Zhao Xuan, Tang Weiyun, Liu Qiuyan, Cao Hongtao, Chen Fei
College of Business Administration, Shanghai Urban Construction Vocational College, Shanghai, 200000, China.
School of Economy and Management, Zhejiang University of Water Resources and Electric Power, Hangzhou, 310000, China.
Sci Rep. 2025 Jul 31;15(1):27929. doi: 10.1038/s41598-025-14073-1.
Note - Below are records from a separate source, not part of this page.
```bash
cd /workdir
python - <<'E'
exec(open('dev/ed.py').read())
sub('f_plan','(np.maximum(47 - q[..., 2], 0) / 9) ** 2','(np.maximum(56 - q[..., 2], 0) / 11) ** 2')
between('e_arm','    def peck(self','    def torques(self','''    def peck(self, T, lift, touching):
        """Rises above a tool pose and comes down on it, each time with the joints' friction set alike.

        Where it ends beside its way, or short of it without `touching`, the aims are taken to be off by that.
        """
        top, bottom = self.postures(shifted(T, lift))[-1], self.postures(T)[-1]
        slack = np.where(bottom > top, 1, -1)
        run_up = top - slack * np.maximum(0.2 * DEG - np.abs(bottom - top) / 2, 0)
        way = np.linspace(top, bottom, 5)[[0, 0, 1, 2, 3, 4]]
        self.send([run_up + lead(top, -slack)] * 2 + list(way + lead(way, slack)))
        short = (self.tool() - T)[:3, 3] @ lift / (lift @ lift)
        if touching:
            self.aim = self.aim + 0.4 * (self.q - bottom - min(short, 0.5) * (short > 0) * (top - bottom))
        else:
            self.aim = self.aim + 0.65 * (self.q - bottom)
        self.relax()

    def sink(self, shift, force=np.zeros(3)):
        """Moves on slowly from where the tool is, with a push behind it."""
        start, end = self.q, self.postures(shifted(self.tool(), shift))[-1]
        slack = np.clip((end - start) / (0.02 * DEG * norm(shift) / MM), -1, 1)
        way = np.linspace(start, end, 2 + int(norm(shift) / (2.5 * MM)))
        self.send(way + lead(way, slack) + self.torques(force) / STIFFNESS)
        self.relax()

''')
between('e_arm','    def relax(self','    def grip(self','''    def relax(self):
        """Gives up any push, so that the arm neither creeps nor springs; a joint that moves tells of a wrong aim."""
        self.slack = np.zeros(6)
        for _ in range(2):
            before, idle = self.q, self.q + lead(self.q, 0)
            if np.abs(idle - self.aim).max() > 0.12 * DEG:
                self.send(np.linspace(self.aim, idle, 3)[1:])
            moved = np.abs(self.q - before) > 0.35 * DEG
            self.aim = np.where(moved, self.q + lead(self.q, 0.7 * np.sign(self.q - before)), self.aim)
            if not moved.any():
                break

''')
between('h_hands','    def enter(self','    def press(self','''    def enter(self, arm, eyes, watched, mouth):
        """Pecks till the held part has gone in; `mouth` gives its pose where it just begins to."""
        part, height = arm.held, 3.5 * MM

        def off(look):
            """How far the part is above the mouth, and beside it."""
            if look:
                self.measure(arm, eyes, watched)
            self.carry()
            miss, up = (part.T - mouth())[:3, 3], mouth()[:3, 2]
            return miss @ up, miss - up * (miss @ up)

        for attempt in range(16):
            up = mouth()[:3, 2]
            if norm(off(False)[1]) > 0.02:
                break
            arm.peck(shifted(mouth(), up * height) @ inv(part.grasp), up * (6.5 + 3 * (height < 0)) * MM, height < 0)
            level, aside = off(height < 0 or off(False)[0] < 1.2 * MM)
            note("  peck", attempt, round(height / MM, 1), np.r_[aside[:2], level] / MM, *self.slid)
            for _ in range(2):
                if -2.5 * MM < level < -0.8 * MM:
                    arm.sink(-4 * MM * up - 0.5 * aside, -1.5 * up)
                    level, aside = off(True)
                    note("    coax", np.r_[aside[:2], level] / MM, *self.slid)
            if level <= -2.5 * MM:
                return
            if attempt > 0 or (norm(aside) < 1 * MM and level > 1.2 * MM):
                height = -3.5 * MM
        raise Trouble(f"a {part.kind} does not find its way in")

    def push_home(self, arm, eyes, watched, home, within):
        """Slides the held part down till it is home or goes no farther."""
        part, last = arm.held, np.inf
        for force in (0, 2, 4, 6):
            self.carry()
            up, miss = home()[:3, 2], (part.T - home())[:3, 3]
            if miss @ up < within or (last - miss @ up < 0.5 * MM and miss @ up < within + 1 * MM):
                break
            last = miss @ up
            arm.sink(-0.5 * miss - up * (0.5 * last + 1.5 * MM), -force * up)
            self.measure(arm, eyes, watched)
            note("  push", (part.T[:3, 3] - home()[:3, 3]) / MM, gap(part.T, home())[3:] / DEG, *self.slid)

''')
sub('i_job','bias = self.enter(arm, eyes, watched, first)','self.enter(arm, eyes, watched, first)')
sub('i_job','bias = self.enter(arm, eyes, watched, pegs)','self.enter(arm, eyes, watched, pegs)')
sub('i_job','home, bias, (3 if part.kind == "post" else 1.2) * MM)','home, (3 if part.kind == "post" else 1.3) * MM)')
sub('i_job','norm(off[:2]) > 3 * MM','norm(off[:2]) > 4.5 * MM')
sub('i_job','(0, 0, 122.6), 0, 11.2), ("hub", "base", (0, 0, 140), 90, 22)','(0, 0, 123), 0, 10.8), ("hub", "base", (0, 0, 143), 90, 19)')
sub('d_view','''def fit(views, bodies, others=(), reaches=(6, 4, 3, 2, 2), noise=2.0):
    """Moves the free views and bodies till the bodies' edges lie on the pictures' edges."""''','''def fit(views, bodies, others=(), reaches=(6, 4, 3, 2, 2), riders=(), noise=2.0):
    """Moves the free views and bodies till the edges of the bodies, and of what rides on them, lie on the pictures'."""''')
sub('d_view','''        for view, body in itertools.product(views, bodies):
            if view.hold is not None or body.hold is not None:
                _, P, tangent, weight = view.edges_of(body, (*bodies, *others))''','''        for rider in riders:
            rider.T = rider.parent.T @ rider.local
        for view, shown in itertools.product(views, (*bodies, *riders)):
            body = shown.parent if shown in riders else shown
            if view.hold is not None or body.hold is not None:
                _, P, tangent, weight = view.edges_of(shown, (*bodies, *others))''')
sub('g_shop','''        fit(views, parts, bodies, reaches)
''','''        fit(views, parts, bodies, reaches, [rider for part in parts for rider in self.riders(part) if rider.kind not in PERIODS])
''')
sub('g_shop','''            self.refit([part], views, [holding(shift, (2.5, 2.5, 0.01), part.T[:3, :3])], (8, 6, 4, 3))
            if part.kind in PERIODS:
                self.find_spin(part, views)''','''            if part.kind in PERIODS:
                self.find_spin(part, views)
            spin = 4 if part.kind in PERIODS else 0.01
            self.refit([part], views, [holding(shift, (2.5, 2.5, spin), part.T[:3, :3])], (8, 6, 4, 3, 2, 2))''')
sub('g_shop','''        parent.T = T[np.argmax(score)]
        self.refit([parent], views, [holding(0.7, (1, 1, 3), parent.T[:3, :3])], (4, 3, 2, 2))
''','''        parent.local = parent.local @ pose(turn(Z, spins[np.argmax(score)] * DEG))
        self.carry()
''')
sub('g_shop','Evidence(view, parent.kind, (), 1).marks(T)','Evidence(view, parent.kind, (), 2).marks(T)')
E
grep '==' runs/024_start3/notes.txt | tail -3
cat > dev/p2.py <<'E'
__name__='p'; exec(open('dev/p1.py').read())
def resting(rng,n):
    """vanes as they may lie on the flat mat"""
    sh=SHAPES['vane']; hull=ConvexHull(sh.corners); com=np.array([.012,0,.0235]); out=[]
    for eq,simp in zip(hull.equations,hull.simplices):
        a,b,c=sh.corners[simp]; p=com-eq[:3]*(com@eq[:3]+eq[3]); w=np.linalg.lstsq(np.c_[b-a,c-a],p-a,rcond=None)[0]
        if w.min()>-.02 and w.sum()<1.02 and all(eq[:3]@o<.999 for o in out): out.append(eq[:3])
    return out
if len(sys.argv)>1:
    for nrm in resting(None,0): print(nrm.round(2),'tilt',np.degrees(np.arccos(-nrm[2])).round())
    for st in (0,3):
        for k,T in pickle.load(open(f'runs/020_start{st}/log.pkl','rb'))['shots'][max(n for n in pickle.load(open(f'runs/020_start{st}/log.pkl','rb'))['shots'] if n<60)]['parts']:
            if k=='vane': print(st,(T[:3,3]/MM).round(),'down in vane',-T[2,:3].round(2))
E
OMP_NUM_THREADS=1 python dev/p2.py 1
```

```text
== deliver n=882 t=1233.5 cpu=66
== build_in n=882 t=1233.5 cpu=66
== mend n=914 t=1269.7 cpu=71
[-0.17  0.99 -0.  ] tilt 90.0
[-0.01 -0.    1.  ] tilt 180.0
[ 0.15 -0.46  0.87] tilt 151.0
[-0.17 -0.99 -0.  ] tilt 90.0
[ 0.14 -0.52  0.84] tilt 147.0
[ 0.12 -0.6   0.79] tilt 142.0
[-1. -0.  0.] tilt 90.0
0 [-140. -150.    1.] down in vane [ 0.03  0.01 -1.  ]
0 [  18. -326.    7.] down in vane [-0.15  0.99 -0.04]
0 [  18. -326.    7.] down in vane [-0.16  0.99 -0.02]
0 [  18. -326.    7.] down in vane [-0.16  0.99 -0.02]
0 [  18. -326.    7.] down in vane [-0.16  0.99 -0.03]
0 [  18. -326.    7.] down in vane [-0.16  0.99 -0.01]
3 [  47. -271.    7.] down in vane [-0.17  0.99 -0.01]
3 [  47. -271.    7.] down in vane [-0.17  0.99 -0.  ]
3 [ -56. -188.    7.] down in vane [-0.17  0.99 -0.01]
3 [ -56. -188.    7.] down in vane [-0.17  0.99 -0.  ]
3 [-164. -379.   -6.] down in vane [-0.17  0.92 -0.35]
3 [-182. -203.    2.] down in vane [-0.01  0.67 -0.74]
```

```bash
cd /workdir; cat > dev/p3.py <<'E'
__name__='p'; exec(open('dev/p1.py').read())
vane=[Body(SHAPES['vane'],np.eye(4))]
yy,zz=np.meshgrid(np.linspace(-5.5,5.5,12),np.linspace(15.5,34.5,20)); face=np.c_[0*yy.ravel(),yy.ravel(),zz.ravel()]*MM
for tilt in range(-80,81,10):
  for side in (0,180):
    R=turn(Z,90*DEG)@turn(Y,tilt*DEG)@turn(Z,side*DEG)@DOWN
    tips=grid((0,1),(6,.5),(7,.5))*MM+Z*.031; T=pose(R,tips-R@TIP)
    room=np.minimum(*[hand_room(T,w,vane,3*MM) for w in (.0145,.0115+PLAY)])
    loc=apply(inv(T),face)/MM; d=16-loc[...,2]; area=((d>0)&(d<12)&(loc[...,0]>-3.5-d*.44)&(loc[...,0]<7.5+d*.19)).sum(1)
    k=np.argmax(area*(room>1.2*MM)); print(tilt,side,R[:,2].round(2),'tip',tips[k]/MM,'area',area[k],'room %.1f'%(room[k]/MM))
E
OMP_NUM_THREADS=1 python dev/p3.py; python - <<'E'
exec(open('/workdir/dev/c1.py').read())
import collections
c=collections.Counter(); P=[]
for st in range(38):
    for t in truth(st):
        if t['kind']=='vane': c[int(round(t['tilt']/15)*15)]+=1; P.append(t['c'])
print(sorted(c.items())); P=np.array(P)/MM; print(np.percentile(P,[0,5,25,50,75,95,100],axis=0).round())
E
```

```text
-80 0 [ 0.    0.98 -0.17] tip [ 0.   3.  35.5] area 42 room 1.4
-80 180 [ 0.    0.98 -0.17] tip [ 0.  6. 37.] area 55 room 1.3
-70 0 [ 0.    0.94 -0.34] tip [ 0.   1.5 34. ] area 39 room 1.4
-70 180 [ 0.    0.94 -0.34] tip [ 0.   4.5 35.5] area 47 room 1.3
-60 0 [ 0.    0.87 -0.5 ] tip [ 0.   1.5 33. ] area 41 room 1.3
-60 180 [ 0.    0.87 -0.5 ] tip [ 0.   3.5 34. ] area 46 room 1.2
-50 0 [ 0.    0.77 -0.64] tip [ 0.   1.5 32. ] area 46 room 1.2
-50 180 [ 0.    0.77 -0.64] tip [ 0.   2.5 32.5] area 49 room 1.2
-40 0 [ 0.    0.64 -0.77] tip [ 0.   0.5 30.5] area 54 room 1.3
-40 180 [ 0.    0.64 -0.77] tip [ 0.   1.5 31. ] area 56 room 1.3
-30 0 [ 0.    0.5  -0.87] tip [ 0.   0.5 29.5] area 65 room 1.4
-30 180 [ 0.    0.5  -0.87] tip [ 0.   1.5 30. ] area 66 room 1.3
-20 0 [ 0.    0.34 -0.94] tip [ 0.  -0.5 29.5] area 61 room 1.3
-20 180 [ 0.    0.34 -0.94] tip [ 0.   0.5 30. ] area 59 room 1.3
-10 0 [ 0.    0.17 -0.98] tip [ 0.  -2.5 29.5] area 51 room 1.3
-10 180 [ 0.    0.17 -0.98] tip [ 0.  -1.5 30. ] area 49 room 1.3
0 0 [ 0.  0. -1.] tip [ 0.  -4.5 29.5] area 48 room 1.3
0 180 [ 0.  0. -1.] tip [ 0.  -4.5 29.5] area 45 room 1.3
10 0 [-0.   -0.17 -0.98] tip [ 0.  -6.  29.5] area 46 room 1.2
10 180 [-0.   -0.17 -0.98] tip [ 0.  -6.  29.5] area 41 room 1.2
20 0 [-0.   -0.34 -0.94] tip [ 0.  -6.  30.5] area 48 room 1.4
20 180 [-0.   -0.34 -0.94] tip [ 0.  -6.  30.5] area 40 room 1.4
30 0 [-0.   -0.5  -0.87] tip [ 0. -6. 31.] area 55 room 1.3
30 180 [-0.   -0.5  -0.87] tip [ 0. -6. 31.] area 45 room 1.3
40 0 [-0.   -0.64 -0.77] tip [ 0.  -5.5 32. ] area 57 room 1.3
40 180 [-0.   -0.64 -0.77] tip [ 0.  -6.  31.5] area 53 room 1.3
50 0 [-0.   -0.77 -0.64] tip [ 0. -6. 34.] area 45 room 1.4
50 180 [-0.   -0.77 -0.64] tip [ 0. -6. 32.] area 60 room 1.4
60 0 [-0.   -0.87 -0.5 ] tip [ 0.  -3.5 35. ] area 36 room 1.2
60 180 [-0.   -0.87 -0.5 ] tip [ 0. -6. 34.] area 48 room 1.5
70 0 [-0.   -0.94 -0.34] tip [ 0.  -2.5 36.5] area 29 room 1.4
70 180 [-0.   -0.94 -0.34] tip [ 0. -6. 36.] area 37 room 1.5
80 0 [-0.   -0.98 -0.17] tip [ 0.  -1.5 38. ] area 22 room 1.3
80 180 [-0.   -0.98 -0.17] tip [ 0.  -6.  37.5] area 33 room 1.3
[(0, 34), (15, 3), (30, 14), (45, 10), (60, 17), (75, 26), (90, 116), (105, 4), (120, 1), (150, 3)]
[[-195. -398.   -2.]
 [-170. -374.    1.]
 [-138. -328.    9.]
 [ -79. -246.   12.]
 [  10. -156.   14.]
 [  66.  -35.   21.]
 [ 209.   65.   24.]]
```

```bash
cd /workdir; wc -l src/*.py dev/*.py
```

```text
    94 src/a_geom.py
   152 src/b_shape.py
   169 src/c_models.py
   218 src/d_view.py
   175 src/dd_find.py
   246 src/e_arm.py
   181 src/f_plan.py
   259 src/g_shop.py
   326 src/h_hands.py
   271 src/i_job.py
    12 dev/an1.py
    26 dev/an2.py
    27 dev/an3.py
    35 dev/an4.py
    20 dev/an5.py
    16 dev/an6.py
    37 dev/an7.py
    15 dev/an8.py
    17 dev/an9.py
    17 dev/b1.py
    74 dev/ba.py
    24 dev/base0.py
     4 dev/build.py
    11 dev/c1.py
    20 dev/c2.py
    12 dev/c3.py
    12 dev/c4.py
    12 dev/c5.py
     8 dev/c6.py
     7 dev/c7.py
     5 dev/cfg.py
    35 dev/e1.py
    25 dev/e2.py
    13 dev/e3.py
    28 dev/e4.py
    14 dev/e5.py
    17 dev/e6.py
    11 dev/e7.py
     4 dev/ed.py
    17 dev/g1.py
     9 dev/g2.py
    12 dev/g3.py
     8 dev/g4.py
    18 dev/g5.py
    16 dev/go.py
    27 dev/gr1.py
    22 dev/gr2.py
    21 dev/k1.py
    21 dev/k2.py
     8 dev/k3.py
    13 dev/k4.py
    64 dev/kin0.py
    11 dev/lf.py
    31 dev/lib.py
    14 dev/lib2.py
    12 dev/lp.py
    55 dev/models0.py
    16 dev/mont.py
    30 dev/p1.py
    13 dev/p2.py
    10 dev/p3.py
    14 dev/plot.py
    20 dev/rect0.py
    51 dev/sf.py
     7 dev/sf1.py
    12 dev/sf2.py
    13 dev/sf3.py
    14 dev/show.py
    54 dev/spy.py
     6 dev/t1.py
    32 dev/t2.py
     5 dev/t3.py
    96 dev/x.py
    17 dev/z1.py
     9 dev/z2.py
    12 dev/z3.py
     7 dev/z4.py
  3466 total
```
This study provides scientific evidence to support sustainable agricultural development and advance the dual carbon goals. A hybrid deep learning model-combining Convolutional Neural Networks and Long Short-Term Memory networks-is developed to evaluate the effects of agricultural industry transformation. Convolutional Neural Networks are used to extract spatial features from agricultural data, while Long Short-Term Memory networks processed time series data. To enhance model performance, the slime mould algorithm is employed for parameter optimization. Experimental results demonstrated that the hybrid model achieves excellent predictive accuracy, with crop yield prediction exceeding 99%. The average error between the model's evaluation and the actual transformation outcomes is only 3.33%. Across various climatic conditions, the average prediction error remains below 2.5%, indicating strong adaptability and stability. Compared with traditional methods-such as deep neural networks, support vector machines, and linear regression-the proposed model effectively integrates static and dynamic agricultural data. Static features, including farmland distribution and soil types, are extracted using Convolutional Neural Networks, while temporal trends in variables such as weather patterns and policy changes are captured by the Long Short-Term Memory network. This adaptive fusion of multidimensional data significantly improves the accuracy of both crop yield forecasting and agricultural transformation assessment. In conclusion, the model offers a robust, high-accuracy decision-support tool for promoting low-carbon agricultural development. It provides practical insights for advancing sustainability and supporting the national dual carbon strategy.
本研究为支持可持续农业发展和推进双碳目标提供了科学依据。开发了一种结合卷积神经网络和长短期记忆网络的混合深度学习模型,以评估农业产业转型的影响。卷积神经网络用于从农业数据中提取空间特征,而长短期记忆网络则处理时间序列数据。为了提高模型性能,采用黏菌算法进行参数优化。实验结果表明,该混合模型具有出色的预测精度,作物产量预测准确率超过99%。模型评估与实际转型结果之间的平均误差仅为3.33%。在各种气候条件下,平均预测误差均保持在2.5%以下,表明具有很强的适应性和稳定性。与深度神经网络、支持向量机和线性回归等传统方法相比,所提出的模型有效地整合了静态和动态农业数据。利用卷积神经网络提取包括农田分布和土壤类型在内的静态特征,同时通过长短期记忆网络捕捉天气模式和政策变化等变量的时间趋势。这种多维数据的自适应融合显著提高了作物产量预测和农业转型评估的准确性。总之,该模型为促进低碳农业发展提供了一个强大、高精度的决策支持工具。它为推进可持续发展和支持国家双碳战略提供了实际见解。